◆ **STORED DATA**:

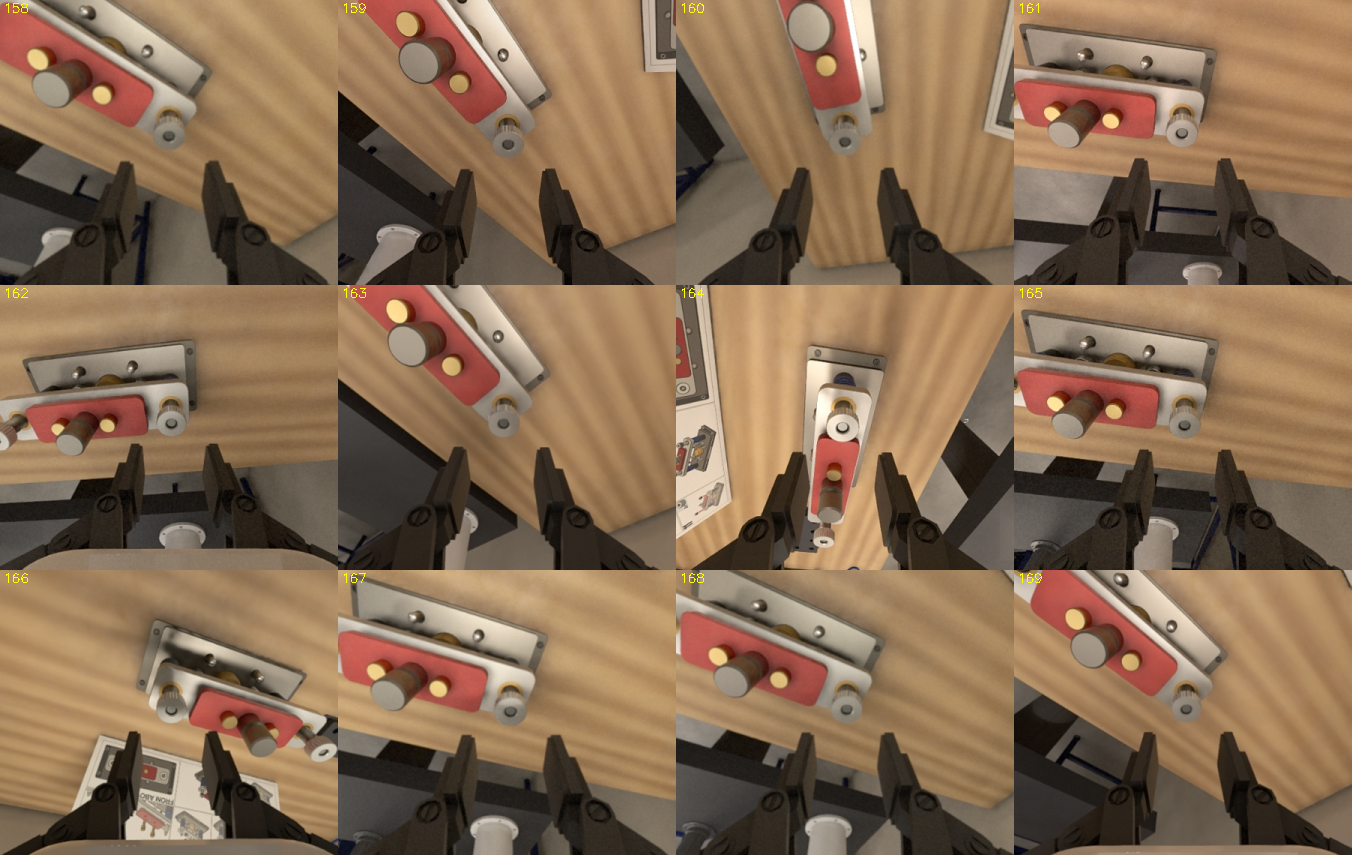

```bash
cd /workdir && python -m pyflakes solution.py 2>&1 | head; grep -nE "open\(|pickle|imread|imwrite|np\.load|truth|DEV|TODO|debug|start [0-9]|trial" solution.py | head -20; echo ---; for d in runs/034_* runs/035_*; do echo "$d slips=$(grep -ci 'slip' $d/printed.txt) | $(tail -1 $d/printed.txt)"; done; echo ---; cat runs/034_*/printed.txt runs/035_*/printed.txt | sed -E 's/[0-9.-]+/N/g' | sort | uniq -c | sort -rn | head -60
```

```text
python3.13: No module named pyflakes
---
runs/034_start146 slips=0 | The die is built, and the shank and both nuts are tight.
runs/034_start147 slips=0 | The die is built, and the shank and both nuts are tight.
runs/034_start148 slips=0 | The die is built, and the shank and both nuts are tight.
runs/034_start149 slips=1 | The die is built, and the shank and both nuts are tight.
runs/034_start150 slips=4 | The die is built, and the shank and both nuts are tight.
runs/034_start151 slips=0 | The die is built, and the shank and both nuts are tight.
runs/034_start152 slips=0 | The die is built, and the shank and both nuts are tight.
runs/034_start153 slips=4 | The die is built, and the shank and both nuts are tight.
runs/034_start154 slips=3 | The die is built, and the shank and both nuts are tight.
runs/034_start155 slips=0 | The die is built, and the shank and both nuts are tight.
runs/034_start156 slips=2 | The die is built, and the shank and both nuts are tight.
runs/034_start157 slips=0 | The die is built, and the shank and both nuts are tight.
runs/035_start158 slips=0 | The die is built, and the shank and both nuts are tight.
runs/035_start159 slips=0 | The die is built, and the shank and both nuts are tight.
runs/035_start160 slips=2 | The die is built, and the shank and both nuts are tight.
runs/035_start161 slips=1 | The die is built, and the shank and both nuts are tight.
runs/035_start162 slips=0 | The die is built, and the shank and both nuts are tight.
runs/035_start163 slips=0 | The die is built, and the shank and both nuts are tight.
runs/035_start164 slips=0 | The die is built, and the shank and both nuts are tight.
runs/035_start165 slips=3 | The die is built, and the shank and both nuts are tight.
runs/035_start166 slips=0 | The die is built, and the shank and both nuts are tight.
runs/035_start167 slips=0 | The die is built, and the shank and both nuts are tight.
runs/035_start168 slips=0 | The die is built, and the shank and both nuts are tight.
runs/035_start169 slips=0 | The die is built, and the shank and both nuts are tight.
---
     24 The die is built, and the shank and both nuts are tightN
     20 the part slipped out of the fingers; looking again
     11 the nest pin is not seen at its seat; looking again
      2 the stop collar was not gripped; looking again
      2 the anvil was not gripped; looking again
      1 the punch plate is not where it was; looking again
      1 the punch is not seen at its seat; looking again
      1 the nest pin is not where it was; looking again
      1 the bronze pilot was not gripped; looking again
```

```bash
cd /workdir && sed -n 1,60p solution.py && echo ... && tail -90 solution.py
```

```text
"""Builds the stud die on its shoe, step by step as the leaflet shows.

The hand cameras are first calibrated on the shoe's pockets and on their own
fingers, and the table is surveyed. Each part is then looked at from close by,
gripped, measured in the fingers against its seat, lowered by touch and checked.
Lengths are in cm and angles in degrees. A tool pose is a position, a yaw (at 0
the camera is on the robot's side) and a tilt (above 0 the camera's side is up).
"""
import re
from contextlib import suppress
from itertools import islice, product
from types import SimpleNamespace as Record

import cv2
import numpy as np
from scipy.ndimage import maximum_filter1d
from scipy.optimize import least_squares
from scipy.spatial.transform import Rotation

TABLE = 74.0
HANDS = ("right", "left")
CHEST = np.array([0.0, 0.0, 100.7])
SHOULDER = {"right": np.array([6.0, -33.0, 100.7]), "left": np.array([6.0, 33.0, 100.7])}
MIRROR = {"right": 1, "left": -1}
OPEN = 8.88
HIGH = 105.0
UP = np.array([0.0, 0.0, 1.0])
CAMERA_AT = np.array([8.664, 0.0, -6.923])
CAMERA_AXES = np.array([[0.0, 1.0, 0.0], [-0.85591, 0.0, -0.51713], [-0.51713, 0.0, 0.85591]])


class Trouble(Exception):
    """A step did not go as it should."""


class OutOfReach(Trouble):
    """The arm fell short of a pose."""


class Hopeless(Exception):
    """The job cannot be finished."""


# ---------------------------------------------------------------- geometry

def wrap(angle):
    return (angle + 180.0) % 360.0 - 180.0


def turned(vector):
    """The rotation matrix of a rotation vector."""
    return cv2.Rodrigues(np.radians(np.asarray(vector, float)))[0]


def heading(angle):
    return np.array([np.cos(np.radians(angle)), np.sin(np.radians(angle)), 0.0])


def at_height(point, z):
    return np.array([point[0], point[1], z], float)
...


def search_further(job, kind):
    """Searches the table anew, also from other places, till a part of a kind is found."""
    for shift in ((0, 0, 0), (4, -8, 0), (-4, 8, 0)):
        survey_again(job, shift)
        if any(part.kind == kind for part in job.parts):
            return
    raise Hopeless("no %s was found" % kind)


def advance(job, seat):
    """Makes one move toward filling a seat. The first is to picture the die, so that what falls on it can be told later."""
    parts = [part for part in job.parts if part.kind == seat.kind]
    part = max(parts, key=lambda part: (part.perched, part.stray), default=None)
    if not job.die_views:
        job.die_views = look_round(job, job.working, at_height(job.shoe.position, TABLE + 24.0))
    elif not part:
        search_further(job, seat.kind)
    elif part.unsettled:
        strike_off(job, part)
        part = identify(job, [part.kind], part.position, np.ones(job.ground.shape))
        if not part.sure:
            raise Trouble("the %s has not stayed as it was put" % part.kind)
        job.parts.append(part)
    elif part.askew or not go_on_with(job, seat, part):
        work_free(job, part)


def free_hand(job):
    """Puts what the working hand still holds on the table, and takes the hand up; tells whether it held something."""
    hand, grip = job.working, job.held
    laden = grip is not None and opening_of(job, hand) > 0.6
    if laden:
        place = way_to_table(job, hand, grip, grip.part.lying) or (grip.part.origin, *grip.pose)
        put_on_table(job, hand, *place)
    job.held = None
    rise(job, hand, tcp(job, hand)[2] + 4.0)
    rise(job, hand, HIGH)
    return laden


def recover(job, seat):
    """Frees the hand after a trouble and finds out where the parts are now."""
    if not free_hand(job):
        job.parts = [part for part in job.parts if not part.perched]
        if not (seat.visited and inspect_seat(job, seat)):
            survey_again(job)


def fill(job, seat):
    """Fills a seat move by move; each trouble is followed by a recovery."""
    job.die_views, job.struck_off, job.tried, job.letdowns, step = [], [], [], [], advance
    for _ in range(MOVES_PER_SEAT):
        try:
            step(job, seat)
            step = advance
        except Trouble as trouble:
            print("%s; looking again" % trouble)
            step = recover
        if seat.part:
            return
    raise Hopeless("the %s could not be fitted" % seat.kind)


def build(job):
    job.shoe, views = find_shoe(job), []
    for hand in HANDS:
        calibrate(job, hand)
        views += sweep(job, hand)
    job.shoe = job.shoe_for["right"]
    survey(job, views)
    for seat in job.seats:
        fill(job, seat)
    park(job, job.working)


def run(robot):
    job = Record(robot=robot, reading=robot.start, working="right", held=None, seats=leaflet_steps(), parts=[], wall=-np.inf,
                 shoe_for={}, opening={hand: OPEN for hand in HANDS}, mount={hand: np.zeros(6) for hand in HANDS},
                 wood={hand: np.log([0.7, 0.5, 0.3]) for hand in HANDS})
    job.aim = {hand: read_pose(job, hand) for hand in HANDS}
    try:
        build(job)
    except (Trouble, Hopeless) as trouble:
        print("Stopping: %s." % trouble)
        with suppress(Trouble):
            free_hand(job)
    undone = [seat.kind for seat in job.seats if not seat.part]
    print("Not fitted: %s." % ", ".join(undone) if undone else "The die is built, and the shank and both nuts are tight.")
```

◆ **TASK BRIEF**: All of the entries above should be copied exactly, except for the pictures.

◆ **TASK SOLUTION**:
```bash
cd /workdir && python -m pyflakes solution.py 2>&1 | head; grep -nE "open\(|pickle|imread|imwrite|np\.load|truth|DEV|TODO|debug|start [0-9]|trial" solution.py | head -20; echo ---; for d in runs/034_* runs/035_*; do echo "$d slips=$(grep -ci 'slip' $d/printed.txt) | $(tail -1 $d/printed.txt)"; done; echo ---; cat runs/034_*/printed.txt runs/035_*/printed.txt | sed -E 's/[0-9.-]+/N/g' | sort | uniq -c | sort -rn | head -60
```

```text
python3.13: No module named pyflakes
---
runs/034_start146 slips=0 | The die is built, and the shank and both nuts are tight.
runs/034_start147 slips=0 | The die is built, and the shank and both nuts are tight.
runs/034_start148 slips=0 | The die is built, and the shank and both nuts are tight.
runs/034_start149 slips=1 | The die is built, and the shank and both nuts are tight.
runs/034_start150 slips=4 | The die is built, and the shank and both nuts are tight.
runs/034_start151 slips=0 | The die is built, and the shank and both nuts are tight.
runs/034_start152 slips=0 | The die is built, and the shank and both nuts are tight.
runs/034_start153 slips=4 | The die is built, and the shank and both nuts are tight.
runs/034_start154 slips=3 | The die is built, and the shank and both nuts are tight.
runs/034_start155 slips=0 | The die is built, and the shank and both nuts are tight.
runs/034_start156 slips=2 | The die is built, and the shank and both nuts are tight.
runs/034_start157 slips=0 | The die is built, and the shank and both nuts are tight.
runs/035_start158 slips=0 | The die is built, and the shank and both nuts are tight.
runs/035_start159 slips=0 | The die is built, and the shank and both nuts are tight.
runs/035_start160 slips=2 | The die is built, and the shank and both nuts are tight.
runs/035_start161 slips=1 | The die is built, and the shank and both nuts are tight.
runs/035_start162 slips=0 | The die is built, and the shank and both nuts are tight.
runs/035_start163 slips=0 | The die is built, and the shank and both nuts are tight.
runs/035_start164 slips=0 | The die is built, and the shank and both nuts are tight.
runs/035_start165 slips=3 | The die is built, and the shank and both nuts are tight.
runs/035_start166 slips=0 | The die is built, and the shank and both nuts are tight.
runs/035_start167 slips=0 | The die is built, and the shank and both nuts are tight.
runs/035_start168 slips=0 | The die is built, and the shank and both nuts are tight.
runs/035_start169 slips=0 | The die is built, and the shank and both nuts are tight.
---
     24 The die is built, and the shank and both nuts are tightN
     20 the part slipped out of the fingers; looking again
     11 the nest pin is not seen at its seat; looking again
      2 the stop collar was not gripped; looking again
      2 the anvil was not gripped; looking again
      1 the punch plate is not where it was; looking again
      1 the punch is not seen at its seat; looking again
      1 the nest pin is not where it was; looking again
      1 the bronze pilot was not gripped; looking again
```

```bash
cd /workdir && sed -n 1,60p solution.py && echo ... && tail -90 solution.py
```

```text
"""Builds the stud die on its shoe, step by step as the leaflet shows.

The hand cameras are first calibrated on the shoe's pockets and on their own
fingers, and the table is surveyed. Each part is then looked at from close by,
gripped, measured in the fingers against its seat, lowered by touch and checked.
Lengths are in cm and angles in degrees. A tool pose is a position, a yaw (at 0
the camera is on the robot's side) and a tilt (above 0 the camera's side is up).
"""
import re
from contextlib import suppress
from itertools import islice, product
from types import SimpleNamespace as Record

import cv2
import numpy as np
from scipy.ndimage import maximum_filter1d
from scipy.optimize import least_squares
from scipy.spatial.transform import Rotation

TABLE = 74.0
HANDS = ("right", "left")
CHEST = np.array([0.0, 0.0, 100.7])
SHOULDER = {"right": np.array([6.0, -33.0, 100.7]), "left": np.array([6.0, 33.0, 100.7])}
MIRROR = {"right": 1, "left": -1}
OPEN = 8.88
HIGH = 105.0
UP = np.array([0.0, 0.0, 1.0])
CAMERA_AT = np.array([8.664, 0.0, -6.923])
CAMERA_AXES = np.array([[0.0, 1.0, 0.0], [-0.85591, 0.0, -0.51713], [-0.51713, 0.0, 0.85591]])


class Trouble(Exception):
    """A step did not go as it should."""


class OutOfReach(Trouble):
    """The arm fell short of a pose."""


class Hopeless(Exception):
    """The job cannot be finished."""


# ---------------------------------------------------------------- geometry

def wrap(angle):
    return (angle + 180.0) % 360.0 - 180.0


def turned(vector):
    """The rotation matrix of a rotation vector."""
    return cv2.Rodrigues(np.radians(np.asarray(vector, float)))[0]


def heading(angle):
    return np.array([np.cos(np.radians(angle)), np.sin(np.radians(angle)), 0.0])


def at_height(point, z):
    return np.array([point[0], point[1], z], float)
...


def search_further(job, kind):
    """Searches the table anew, also from other places, till a part of a kind is found."""
    for shift in ((0, 0, 0), (4, -8, 0), (-4, 8, 0)):
        survey_again(job, shift)
        if any(part.kind == kind for part in job.parts):
            return
    raise Hopeless("no %s was found" % kind)


def advance(job, seat):
    """Makes one move toward filling a seat. The first is to picture the die, so that what falls on it can be told later."""
    parts = [part for part in job.parts if part.kind == seat.kind]
    part = max(parts, key=lambda part: (part.perched, part.stray), default=None)
    if not job.die_views:
        job.die_views = look_round(job, job.working, at_height(job.shoe.position, TABLE + 24.0))
    elif not part:
        search_further(job, seat.kind)
    elif part.unsettled:
        strike_off(job, part)
        part = identify(job, [part.kind], part.position, np.ones(job.ground.shape))
        if not part.sure:
            raise Trouble("the %s has not stayed as it was put" % part.kind)
        job.parts.append(part)
    elif part.askew or not go_on_with(job, seat, part):
        work_free(job, part)


def free_hand(job):
    """Puts what the working hand still holds on the table, and takes the hand up; tells whether it held something."""
    hand, grip = job.working, job.held
    laden = grip is not None and opening_of(job, hand) > 0.6
    if laden:
        place = way_to_table(job, hand, grip, grip.part.lying) or (grip.part.origin, *grip.pose)
        put_on_table(job, hand, *place)
    job.held = None
    rise(job, hand, tcp(job, hand)[2] + 4.0)
    rise(job, hand, HIGH)
    return laden


def recover(job, seat):
    """Frees the hand after a trouble and finds out where the parts are now."""
    if not free_hand(job):
        job.parts = [part for part in job.parts if not part.perched]
        if not (seat.visited and inspect_seat(job, seat)):
            survey_again(job)


def fill(job, seat):
    """Fills a seat move by move; each trouble is followed by a recovery."""
    job.die_views, job.struck_off, job.tried, job.letdowns, step = [], [], [], [], advance
    for _ in range(MOVES_PER_SEAT):
        try:
            step(job, seat)
            step = advance
        except Trouble as trouble:
            print("%s; looking again" % trouble)
            step = recover
        if seat.part:
            return
    raise Hopeless("the %s could not be fitted" % seat.kind)


def build(job):
    job.shoe, views = find_shoe(job), []
    for hand in HANDS:
        calibrate(job, hand)
        views += sweep(job, hand)
    job.shoe = job.shoe_for["right"]
    survey(job, views)
    for seat in job.seats:
        fill(job, seat)
    park(job, job.working)


def run(robot):
    job = Record(robot=robot, reading=robot.start, working="right", held=None, seats=leaflet_steps(), parts=[], wall=-np.inf,
                 shoe_for={}, opening={hand: OPEN for hand in HANDS}, mount={hand: np.zeros(6) for hand in HANDS},
                 wood={hand: np.log([0.7, 0.5, 0.3]) for hand in HANDS})
    job.aim = {hand: read_pose(job, hand) for hand in HANDS}
    try:
        build(job)
    except (Trouble, Hopeless) as trouble:
        print("Stopping: %s." % trouble)
        with suppress(Trouble):
            free_hand(job)
    undone = [seat.kind for seat in job.seats if not seat.part]
    print("Not fitted: %s." % ", ".join(undone) if undone else "The die is built, and the shank and both nuts are tight.")
```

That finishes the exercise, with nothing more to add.